[OSM-talk] License plan

Richard Fairhurst richard at systemed.net
Tue Mar 3 14:48:56 GMT 2009


OJ W wrote:
> Could you expand that answer?  Removing cartography from the scope 
> of OSM's license would seem to deserve a better explanation than a
> dismissal like that.

Sure.

A printed map; an online routing service (like, say, YOURS,
OpenRoutingService, or CloudMade routing); and a dedicated satnav device all
perform the same function: they communicate a subset of map data to the user
in an understandable, friendly way.

Under CC-BY-SA, as I'm sure you know, a printed map can only be licensed as
copyleft. The cartographer therefore no longer has exclusive rights to their
"added value" (colours, selection of data to include, and so on), which are
clearly apparent from the map. These can be trivially copied.

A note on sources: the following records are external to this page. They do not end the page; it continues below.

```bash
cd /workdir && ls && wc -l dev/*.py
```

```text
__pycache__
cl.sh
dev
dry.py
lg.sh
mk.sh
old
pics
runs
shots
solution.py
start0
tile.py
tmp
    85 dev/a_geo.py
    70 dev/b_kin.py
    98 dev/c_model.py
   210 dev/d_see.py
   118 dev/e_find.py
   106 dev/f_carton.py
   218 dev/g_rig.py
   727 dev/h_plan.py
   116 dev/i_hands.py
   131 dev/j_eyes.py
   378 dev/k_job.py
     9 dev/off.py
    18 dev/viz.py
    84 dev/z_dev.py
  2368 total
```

Under CC-BY-SA, a routing service does not have to be licensed as
copyleft.[1] The author of the routing service does not have to disclose
their "added value" (weightings for different types of road, any
transformations applied to the data, etc.). These cannot be trivially
copied: to do so would require reverse-engineering a near-infinite set of
requests and you'd probably be banned for DoSing before that. ;)

It's an artefact of the fact we're currently using a "creative works"
licence - the copyleft therefore applies to creative works. ODbL is a
database licence, therefore the copyleft applies to data. ODbL is not
interested either in art or in computer source code. The really good thing
is that OSM therefore gets [2] the "added value", the data, in
computer-readable form from both - something CC-BY-SA doesn't offer.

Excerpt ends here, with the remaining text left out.